Laisser les salariés fixer eux-mêmes le montant de leur salaire, c’est la méthode utilisée chez Lucca, un éditeur de logiciels.
Si la pratique fait débat, l’entreprise a su tirer profit de cette technique managériale pas comme les autres.
Chaque année, les ingénieurs, commerciaux et consultants de cette société participent au même rituel.
À condition d’avoir au minimum trois années d’ancienneté, chacun peut demander une augmentation et plaider sa cause lors d’une réunion avec ses collègues.
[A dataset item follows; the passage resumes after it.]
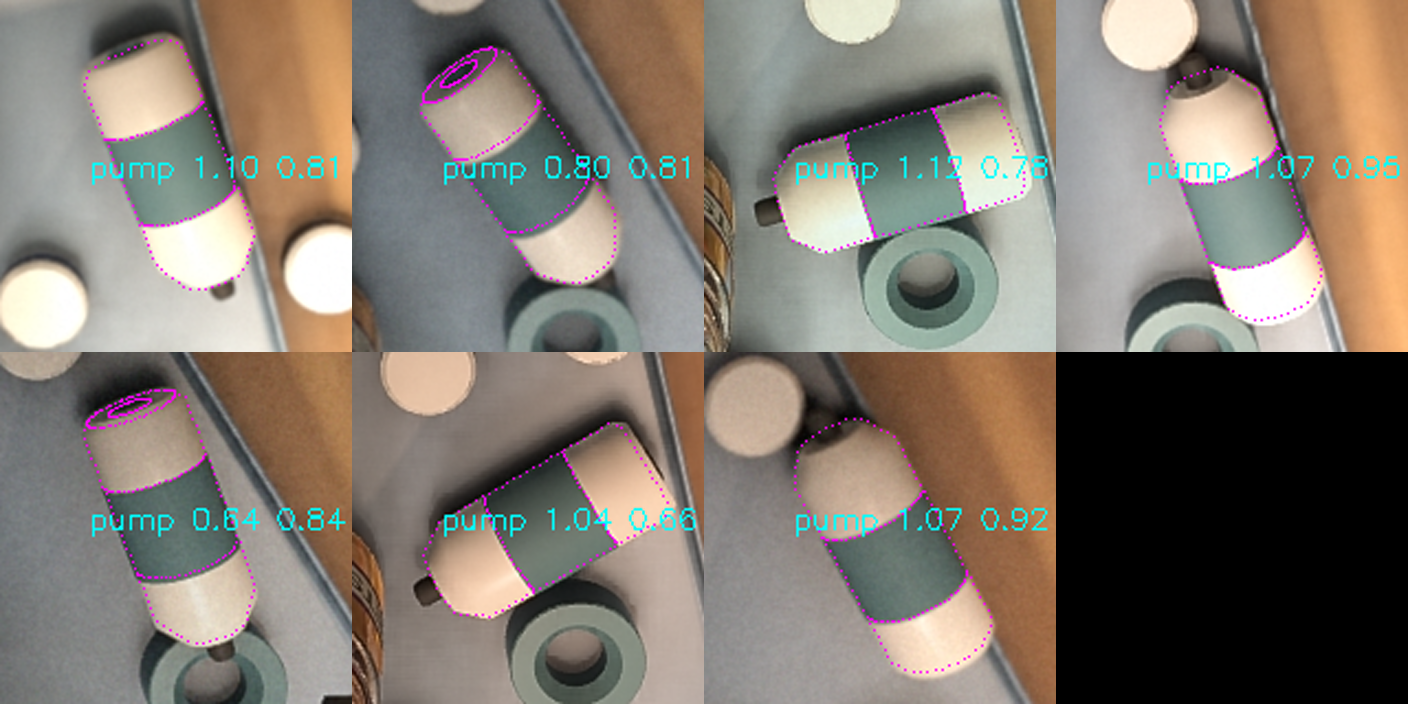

Mais attention, pas question d’exiger des prétentions exorbitantes : l’enveloppe globale est fixée en amont par les associés. Seule la répartition est laissée libre, au terme d’une procédure bien encadrée. « Chacun écrit sur un bout de papier son nom, son salaire actuel, le salaire espéré, et précise la somme exacte et le pourcentage d’augmentation que cela représente », indique Vincent Porcel, directeur du marketing.
Ces fiches sont lues à tour de rôle. Ensuite, c’est à chacun de convaincre les autres (patron compris), de la pertinence de sa proposition.
Un travail en toute transparence
« Les gens parlent de leurs performances durant l’année écoulée, de leurs responsabilités, ou des objectifs fixés. » Plus la réunion approche, plus les arguments s’affinent. « Ici, il n’y a pas de grille des salaires », explique Jean-Baptiste Beuzelin, analyste programmeur. « On se détermine par rapport à notre valeur sur le marché, ou aux salaires des managers qui occupaient notre poste auparavant. » S’il y a des objections à la demande, une discussion entre collègues, ou l’envoi d’un e-mail au responsable RH est toujours possible ».
C’est lors d’une seconde réunion que sont exposées ces éventuelles réserves. Pour que la transparence soit totale, un document envoyé à tous les collaborateurs répertorie la rémunération annuelle des 74 salariés, y compris celle du PDG.
Une culture d’entreprise forte
Ce dispositif instauré quelques années après la création de l’entreprise, semble aujourd’hui convenir aux équipes, comme à la direction. Le PDG de Lucca, Gilles Satgé, s’est inspiré du Brésilien Ricardo Semler, patron de Semco. Ce dernier est l’un des premiers à avoir laissé ses salariés choisir leurs rémunérations et leurs horaires. Pour Gilles Satgé, « cela permet de responsabiliser et de motiver. On remplace le conflit potentiel entre patron et salariés par une discussion entre collègues ». Même si, finalement, il se réserve le droit de trancher quand les rémunérations proposées ne sont pas suffisamment justifiées.
Dans une logique de transparence totale, le dirigeant français avoue que ses employés obtiennent un salaire un peu supérieur à ce qu’il aurait fixé s’il avait été seul à décider.
La fixation des salaires, prochain credo de l’entreprise libérée ? Selon Philippe Burger, associé chargé du capital humain chez Deloitte, une telle politique salariale implique « une culture et un mode de management en cohérence avec cette pratique. L’entreprise doit aussi avoir une parole libre et permettre la prise d’initiatives. »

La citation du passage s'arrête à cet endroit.